Michael has worked on a revised abstract API, available 
at:

<http://www.sandelman.ca/SSW/ietf/ipsec/btns/richardson-btns-abstract-api-00.txt>

Hereby I'd like to call for WG adoption of this 
document. If you agree, or disagree with adoption, 
please send an email saying so to the mailing list 
without changing the subject line before 2007-06-15. 
(OTOH please do change the subject line if you want to 
discuss contents of the documents themselves.)
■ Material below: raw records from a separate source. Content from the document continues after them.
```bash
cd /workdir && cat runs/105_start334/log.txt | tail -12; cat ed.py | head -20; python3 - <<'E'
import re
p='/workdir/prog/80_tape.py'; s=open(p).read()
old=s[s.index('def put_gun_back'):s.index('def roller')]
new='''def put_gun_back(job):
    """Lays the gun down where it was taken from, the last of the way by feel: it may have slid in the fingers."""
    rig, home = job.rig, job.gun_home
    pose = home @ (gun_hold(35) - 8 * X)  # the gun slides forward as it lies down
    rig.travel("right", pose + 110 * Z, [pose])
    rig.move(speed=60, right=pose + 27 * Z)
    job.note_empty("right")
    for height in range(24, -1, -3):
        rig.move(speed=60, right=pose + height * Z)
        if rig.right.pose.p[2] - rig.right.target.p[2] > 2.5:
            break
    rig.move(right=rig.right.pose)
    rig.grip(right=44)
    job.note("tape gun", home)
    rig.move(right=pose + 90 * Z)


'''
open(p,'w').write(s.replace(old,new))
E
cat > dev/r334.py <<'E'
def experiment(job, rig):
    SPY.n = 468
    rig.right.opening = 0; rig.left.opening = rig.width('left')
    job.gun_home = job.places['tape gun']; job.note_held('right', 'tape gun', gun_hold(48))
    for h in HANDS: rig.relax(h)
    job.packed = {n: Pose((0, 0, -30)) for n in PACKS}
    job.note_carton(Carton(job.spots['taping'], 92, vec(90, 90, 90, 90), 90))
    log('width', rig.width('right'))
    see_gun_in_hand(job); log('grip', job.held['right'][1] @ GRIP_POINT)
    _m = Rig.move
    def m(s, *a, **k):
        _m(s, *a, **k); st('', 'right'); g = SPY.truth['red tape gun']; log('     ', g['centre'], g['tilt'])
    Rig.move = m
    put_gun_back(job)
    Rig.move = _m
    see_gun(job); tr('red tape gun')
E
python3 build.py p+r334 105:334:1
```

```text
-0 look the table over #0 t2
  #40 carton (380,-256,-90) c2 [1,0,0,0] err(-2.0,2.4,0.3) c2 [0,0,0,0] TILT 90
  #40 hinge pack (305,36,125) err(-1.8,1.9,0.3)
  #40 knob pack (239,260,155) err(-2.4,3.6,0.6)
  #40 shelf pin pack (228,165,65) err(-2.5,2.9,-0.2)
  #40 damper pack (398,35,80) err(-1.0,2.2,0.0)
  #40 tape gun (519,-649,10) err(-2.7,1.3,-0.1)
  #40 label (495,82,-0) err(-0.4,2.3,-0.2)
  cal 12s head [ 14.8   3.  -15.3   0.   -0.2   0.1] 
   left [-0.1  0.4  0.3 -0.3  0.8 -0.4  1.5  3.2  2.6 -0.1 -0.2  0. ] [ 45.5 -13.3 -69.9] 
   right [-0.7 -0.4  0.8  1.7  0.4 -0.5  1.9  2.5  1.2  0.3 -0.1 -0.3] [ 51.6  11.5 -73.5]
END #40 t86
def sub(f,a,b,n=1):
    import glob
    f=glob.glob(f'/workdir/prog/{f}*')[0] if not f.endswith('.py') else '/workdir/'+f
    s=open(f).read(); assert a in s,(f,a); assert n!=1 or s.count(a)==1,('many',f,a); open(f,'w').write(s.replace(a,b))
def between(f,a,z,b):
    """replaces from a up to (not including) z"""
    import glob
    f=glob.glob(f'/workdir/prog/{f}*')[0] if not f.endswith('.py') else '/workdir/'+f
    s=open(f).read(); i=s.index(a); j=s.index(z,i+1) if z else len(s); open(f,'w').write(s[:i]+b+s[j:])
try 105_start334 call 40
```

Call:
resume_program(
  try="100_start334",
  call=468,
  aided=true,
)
(If you have no time to read the documents, you might 
take a look at their respective presentations given 
during last meeting.)

-- julien / BTNS co-chair

From julien.IETF at laposte.net  Fri Jun  1 08:12:34 2007
From: julien.IETF at laposte.net (Julien Laganier)
Date: Fri, 1 Jun 2007 17:12:34 +0200
Subject: [anonsec] Note on draft adoption questions
In-Reply-To: <18558.1178935860@marajade.sandelman.ca>
References: <18558.1178935860@marajade.sandelman.ca>
Message-ID: <200706011712.35031.julien.IETF@laposte.net>

Folks, 

since we had issues with the first question issued that 
were caught into a spam filter, as well as answer to 
them, I'd like to ask those of you who replied to the 
question already to double check if their answer made 
it to the list. 

In case it didn't, please reply again, but to the 
second questions (with no "call" in subject line)

Sorry for the annoyance.

-- julien / BTNS co-chair

From Nicolas.Williams at sun.com  Fri Jun  1 08:42:32 2007
From: Nicolas.Williams at sun.com (Nicolas Williams)
Date: Fri, 1 Jun 2007 10:42:32 -0500
Subject: [anonsec] mailing list problems
In-Reply-To: <46601C17.1020903@isi.edu>
References: <20070531174153.GT27420@Sun.COM> <46601C17.1020903@isi.edu>
Message-ID: <20070601154232.GB1551@Sun.COM>

On Fri, Jun 01, 2007 at 06:16:07AM -0700, Joe Touch wrote:
> > Please make your filters smart enough to allow postings by subscribers
> > or by senders who've posted before or remove the filters altogether.
> 
> While the idea that "if you posted before, all future posts are OK"
> seems useful on the surface, there are two problems:
> 
> 	1) that's not a setting in Mailman (of which I am aware;
> 		if anyone knows otherwise, please let me know off-list)
> 
> 	2) that won't stop the spam (we already get) spoofed with
> 	source addresses of regular posters, as well as other
> 	subscribed addresses

So let's make it the IETF's problem.  They have a tools team.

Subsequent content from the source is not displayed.